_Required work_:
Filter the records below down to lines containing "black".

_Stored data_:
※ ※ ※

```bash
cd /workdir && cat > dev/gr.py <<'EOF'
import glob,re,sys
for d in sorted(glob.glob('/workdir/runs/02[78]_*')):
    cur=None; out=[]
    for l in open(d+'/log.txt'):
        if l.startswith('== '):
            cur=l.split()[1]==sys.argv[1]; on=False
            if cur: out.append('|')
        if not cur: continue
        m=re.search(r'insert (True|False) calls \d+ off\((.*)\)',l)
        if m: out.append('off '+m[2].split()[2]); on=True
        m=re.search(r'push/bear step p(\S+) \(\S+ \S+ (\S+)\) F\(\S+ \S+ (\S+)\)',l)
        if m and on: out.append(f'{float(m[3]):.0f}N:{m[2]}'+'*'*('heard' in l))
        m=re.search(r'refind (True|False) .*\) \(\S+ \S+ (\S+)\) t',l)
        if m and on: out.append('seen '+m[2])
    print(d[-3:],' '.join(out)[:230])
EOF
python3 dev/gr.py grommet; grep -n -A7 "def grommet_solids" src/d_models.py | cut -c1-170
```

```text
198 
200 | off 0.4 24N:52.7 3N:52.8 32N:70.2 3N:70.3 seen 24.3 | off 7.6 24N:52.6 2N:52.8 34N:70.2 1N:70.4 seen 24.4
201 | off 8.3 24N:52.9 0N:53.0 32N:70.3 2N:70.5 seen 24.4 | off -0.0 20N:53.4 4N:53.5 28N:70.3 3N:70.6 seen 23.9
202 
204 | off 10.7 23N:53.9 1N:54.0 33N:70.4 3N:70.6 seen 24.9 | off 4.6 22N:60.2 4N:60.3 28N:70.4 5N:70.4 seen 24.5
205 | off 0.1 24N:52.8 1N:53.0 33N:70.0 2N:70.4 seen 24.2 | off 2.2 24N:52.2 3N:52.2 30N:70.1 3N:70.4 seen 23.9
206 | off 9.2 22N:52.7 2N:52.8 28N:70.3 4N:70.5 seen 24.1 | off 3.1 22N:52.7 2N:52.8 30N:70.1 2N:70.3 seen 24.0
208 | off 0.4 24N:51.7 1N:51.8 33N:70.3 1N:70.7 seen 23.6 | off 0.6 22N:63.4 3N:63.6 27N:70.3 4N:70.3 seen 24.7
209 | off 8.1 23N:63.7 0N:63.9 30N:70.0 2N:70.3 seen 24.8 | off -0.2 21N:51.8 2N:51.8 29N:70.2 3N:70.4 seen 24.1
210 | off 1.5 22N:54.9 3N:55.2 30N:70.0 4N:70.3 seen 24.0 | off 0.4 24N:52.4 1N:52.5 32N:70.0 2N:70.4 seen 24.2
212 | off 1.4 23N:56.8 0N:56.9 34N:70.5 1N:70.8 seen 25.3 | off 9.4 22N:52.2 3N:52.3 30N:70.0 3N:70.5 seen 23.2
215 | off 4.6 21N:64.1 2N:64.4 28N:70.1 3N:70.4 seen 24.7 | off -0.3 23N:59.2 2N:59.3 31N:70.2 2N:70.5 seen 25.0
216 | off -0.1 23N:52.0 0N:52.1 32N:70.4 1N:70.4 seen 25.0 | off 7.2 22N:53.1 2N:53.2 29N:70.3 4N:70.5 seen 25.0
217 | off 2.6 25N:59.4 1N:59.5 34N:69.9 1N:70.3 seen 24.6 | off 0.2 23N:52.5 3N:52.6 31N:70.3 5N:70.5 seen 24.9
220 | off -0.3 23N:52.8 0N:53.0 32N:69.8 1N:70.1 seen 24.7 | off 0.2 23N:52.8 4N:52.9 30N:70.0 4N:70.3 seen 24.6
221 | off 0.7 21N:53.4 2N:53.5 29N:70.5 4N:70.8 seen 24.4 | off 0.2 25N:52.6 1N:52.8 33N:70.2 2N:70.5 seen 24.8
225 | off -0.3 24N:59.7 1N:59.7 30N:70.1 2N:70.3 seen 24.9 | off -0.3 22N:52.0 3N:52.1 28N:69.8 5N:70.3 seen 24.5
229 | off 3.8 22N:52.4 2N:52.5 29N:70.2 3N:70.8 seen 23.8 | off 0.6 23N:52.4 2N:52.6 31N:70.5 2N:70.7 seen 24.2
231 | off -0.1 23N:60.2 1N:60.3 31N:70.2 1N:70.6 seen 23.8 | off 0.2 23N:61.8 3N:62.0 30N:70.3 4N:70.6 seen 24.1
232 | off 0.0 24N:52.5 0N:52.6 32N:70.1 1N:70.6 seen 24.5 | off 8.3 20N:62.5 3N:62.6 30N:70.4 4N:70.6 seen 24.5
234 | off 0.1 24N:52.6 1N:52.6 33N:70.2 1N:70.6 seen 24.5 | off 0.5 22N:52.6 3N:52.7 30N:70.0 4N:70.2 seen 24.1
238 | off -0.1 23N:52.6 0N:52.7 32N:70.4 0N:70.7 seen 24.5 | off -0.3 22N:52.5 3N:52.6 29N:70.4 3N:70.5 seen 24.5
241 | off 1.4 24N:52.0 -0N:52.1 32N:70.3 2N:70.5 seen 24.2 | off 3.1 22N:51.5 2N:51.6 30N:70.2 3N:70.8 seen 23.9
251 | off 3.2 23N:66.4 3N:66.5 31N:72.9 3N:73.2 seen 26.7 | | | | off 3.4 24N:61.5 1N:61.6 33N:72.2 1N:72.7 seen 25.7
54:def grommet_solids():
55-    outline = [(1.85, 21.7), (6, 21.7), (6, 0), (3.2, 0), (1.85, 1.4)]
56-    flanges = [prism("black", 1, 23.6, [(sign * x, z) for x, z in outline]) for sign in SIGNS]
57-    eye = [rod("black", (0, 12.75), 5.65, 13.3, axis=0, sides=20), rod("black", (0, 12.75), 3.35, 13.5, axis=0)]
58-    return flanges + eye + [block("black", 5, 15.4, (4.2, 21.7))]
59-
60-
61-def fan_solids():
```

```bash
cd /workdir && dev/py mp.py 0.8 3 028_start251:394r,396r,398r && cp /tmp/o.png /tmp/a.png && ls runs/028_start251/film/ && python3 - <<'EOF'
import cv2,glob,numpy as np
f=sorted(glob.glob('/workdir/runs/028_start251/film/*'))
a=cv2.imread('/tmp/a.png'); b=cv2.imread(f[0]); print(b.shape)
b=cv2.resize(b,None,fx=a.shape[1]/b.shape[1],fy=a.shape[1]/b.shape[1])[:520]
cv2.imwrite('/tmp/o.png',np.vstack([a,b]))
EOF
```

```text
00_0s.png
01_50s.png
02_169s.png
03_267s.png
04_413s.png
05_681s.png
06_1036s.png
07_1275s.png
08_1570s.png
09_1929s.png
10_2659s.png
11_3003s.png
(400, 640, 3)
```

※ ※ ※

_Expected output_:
56-    flanges = [prism("black", 1, 23.6, [(sign * x, z) for x, z in outline]) for sign in SIGNS]
57-    eye = [rod("black", (0, 12.75), 5.65, 13.3, axis=0, sides=20), rod("black", (0, 12.75), 3.35, 13.5, axis=0)]
58-    return flanges + eye + [block("black", 5, 15.4, (4.2, 21.7))]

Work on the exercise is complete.